- Starring: Gabby Douglas; Idina Menzel; Bethany Mota; Deion Sanders; Jewel Kilcher; Stephanie McMahon; Ashley Graham;
- No. of episodes: 7

Release
- Original network: CBS
- Original release: June 22, 2018

= Celebrity Undercover Boss =

Celebrity Undercover Boss, also known as Undercover Boss: Celebrity Edition is the ninth season of the American reality television series Undercover Boss. It premiered on May 11, 2018.

Unlike previous seasons (and contrary to its name), in Celebrity Undercover Boss the celebrities featured do not mingle with their own employees, but don a disguise to find unsuspecting talented people in their line of work. The first promotional video for the season was released on April 26, 2018.

==Production==
During the eighth season of Undercover Boss, CBS aired two celebrity episodes of the series. Like prior seasons, Celebrity Undercover Boss is produced by Studio Lambert in association with All3Media America, with Stephen Lambert, Sean Foley and Greg Goldman as executive producers.

==Episodes==

Following the announcement of the season, CBS announced the first four celebrities. Additional celebrities were announced at a later date.
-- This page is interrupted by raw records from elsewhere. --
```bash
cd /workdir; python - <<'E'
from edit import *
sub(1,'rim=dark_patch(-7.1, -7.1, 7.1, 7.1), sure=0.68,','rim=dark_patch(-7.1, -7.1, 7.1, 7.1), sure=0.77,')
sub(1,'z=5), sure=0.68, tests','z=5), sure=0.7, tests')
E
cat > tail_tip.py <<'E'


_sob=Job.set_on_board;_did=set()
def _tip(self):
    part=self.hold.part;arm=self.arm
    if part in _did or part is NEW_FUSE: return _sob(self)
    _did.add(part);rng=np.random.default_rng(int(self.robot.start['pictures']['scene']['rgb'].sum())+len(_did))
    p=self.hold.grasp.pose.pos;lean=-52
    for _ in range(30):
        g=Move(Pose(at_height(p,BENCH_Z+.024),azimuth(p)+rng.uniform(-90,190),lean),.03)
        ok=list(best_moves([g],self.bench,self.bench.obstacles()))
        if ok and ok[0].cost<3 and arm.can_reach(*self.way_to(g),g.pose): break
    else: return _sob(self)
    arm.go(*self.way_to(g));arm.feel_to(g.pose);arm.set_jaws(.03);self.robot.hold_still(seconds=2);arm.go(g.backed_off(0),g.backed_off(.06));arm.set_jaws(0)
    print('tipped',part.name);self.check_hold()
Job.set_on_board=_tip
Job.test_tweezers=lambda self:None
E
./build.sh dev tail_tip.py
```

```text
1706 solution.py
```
| No. overall | No. in season | Title | Boss(es) | Original release date | US viewers (millions) |
| 112 | 1 | "Gabby Douglas" | Gabby Douglas | May 11, 2018 | 5.03 |
Two-time U.S. Olympic women's gymnastics team member, three-time Olympic Gold medalist, a two-time New York Times bestselling author and one of the most celebrated Olympic gymnasts of all time. Douglas goes undercover to discover incredibly gifted gymnasts and coaches.
| 113 | 2 | "Idina Menzel" | Idina Menzel | May 18, 2018 | 4.60 |
Tony Award-winning, multi-platinum recording artist and actress Idina Menzel slips into an undercover role to find the next Broadway sensation and tries to remain incognito when she's asked to sing her signature song, 'Let it Go,' to a group of children.
| 114 | 3 | "Bethany Mota" | Bethany Mota | May 25, 2018 | 3.36 |
YouTube sensation Bethany Mota channels a punk rocker when she goes undercover to link up with and mentor potential YouTube stars. While pretending she wants to start her own YouTube channel, Mota hopes things will click when tasked with teaching a dance class for a YouTube channel; picks up the beat in a beatboxing challenge on Hollywood Boulevard; and fears she won't be able to keep it together when faced with eating a cricket during a YouTube food challenge.
| 115 | 4 | "Deion Sanders" | Deion Sanders | June 1, 2018 | 4.82 |
Two-time Super Bowl champion and Pro Football Hall of Famer Deion Sanders tackles an undercover mission to reward youth football coaches and give back to his community.
| 116 | 5 | "Jewel" | Jewel Kilcher | June 8, 2018 | 4.44 |
Singer-songwriter Jewel, a four-time Grammy Award nominee, one of the most successful singer-songwriters of all time, who has sold over 30 million albums worldwide, goes undercover to discover gifted musicians and artisans to recruit for her Handmade Holiday Tour.
| 117 | 6 | "Stephanie McMahon" | Stephanie McMahon | June 15, 2018 | 4.09 |
Chief brand officer of World Wrestling Entertainment, Inc. (WWE), one of the most successful sports and entertainment brands in the world, and a longtime on-air villainous WWE character, Stephanie McMahon "slams" into undercover mode to find raw talent, and helps a young WWE fan's charitable dreams come true.
| 118 | 7 | "Ashley Graham" | Ashley Graham | June 22, 2018 | 4.10 |
Ashley Graham, accomplished model and body activist, poses as an aspiring model while seeking out like-minded curvy models and meeting a trailblazing young ballerina with a massive social media following.